2) The prompts/pipelines are boring and/or embarrassing and showing them will dispel the myth that agentic coding is this mysterious magical process and open the people up to dunking.
For example in the case of #2, I recently published the prompts I used to create a terminal MIDI mixer (https://github.com/minimaxir/miditui/blob/main/agent_notes/P...) in the interest of transparency, but those prompts correctly indicate that I barely had an idea how MIDI mixing works and in hindsight I was surprised I didn't get harrassed for it. Given the contentious climate, I'm uncertain how often I will be open-sourcing my prompts going forward.

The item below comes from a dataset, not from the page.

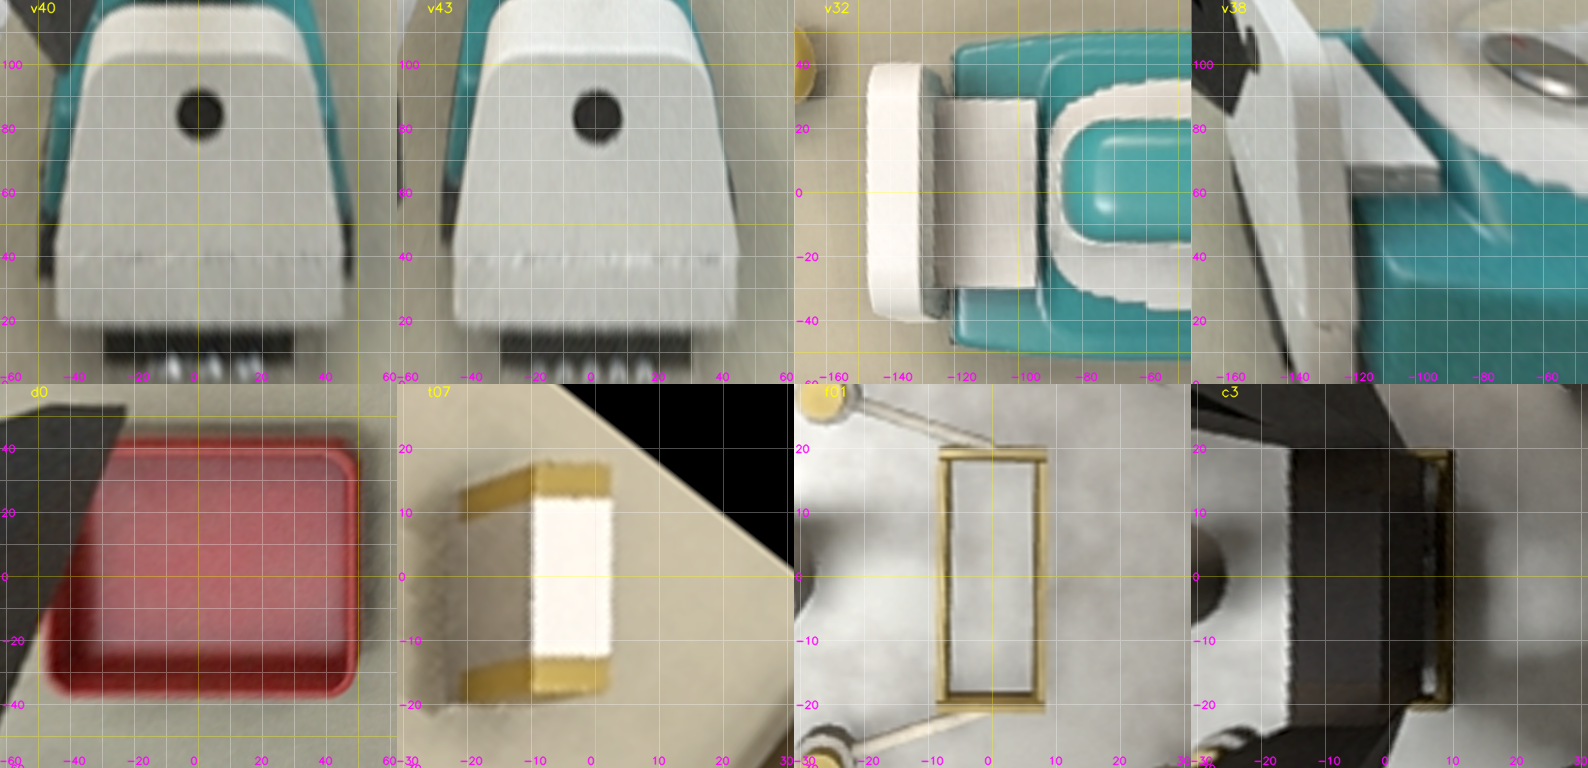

> The prompts/pipelines are boring and/or embarrassing and showing them will dispel the myth that agentic coding is this mysterious magical process
You nailed it. Prompting is dull and self evident. Sure, you need basic skills to formulate a request. But it’s not a science and has nothing to do with engineering.
No. The main reasons are that
1) the code AI produces is full of problems, and if you show it, people will make fun of you, or
2) if you actually run the code as a service people can use, you'll immediately get hacked by people to prove that the code is full of problems.
I'm fundamentally a hobbyist programmer, so I would have no problem sharing my process.
However, I'm not nearly organized enough to save all my prompts! I've tried to do it a few times for my own reference. The thing is, when I use Claude Code, I do a lot of:
- Going back and revising a part of the conversation and trying again—sometimes reverting the code changes, sometimes not.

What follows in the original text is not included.